Clusters of galaxies better in view with radio X-ray combination
Composite image of the center of the Perseus galaxy cluster. Red is the radio emission received by LOFAR. Blue is X-rays by the Chandra telescope. White is hydrogen from the H-alpha map of the WIYN telescope. And the background is the night sky in optical light from the Hubble telescope. Credit: LOFAR/Chandra/WIYN/Hubble/Frits Sweijen

A group of researchers have used two types of telescopes to produce stunning images of clusters of galaxies. This gives more information about the amount of energy released around the black holes. The method of the astronomer will soon be published in a journal.

Huge jets are produced by black holes at the center of the universe. The jets shoot away from the black hole. Billions of light-years in diameter are formed when the jets collide with gas. It can take hundreds of millions of years for the lobes to go away. The lobes give an astronomer a lot of information about what happened in a cluster.

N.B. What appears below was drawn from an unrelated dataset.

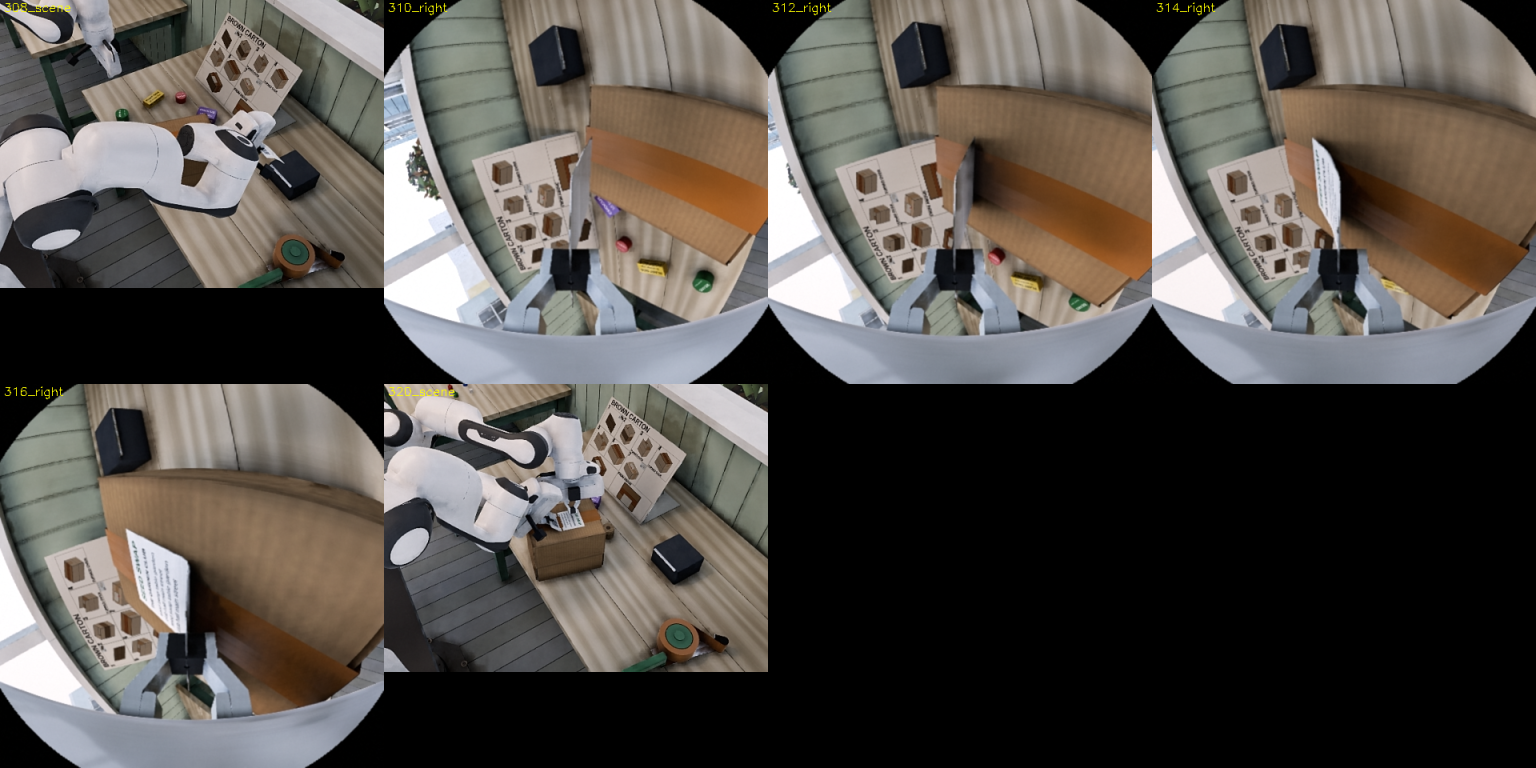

Information is hard to get from the lobes. The international team of astronomer has ended that. LOFAR is located in the Netherlands and the X-ray satellite Chandra is in India.

It's more than the sum.

A better idea of what is going on is provided by the combination of those two things.

The whole is more important than the parts here. Chandra and LOFAR can estimate the amount of energy injected by the black hole into the environment, but together they are even stronger. Chandra's X-ray images were not able to be matched with radio images. The resolution is high because LOFAR antenna stations are in Europe.

Radio images are comparable to visible-light images from the Hubble Telescope. They imaged the cluster. There are more than a thousand galaxies in the direction of the northern constellation.

Astronomers are taking pictures of other clusters. They hope to understand more about the interactions between galaxies and their surroundings.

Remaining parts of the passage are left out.